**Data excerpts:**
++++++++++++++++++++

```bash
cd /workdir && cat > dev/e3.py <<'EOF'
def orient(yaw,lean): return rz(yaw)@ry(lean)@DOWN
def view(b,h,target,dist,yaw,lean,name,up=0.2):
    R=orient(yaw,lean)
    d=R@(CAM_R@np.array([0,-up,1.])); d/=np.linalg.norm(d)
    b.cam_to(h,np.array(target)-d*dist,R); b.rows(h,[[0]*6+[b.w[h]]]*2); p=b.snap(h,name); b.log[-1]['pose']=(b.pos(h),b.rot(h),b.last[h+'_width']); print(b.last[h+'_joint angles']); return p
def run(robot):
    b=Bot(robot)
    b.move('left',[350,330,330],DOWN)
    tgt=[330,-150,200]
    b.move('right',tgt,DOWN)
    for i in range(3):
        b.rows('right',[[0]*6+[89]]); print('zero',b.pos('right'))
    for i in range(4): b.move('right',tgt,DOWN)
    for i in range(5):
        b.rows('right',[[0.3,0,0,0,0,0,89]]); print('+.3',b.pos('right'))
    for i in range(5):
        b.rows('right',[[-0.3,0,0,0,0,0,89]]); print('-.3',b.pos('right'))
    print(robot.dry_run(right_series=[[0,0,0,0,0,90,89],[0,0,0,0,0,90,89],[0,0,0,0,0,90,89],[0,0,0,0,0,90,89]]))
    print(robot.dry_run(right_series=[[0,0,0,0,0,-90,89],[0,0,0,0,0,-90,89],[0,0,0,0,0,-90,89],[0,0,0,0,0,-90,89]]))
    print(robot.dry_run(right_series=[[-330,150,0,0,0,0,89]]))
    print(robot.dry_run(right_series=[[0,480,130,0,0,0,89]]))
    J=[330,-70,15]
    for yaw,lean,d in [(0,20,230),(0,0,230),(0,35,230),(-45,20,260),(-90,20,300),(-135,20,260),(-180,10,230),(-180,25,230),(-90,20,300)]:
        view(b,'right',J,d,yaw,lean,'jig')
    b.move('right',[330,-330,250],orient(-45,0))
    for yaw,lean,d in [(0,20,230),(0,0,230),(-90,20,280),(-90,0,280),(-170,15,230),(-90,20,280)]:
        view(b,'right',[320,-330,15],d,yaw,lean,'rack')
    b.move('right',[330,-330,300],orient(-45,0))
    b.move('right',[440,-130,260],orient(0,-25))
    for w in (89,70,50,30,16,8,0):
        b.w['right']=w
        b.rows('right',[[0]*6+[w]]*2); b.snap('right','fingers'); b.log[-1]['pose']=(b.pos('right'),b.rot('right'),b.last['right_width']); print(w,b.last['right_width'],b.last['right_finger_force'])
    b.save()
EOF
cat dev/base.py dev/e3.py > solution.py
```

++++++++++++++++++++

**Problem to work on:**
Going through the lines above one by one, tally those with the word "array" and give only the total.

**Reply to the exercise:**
2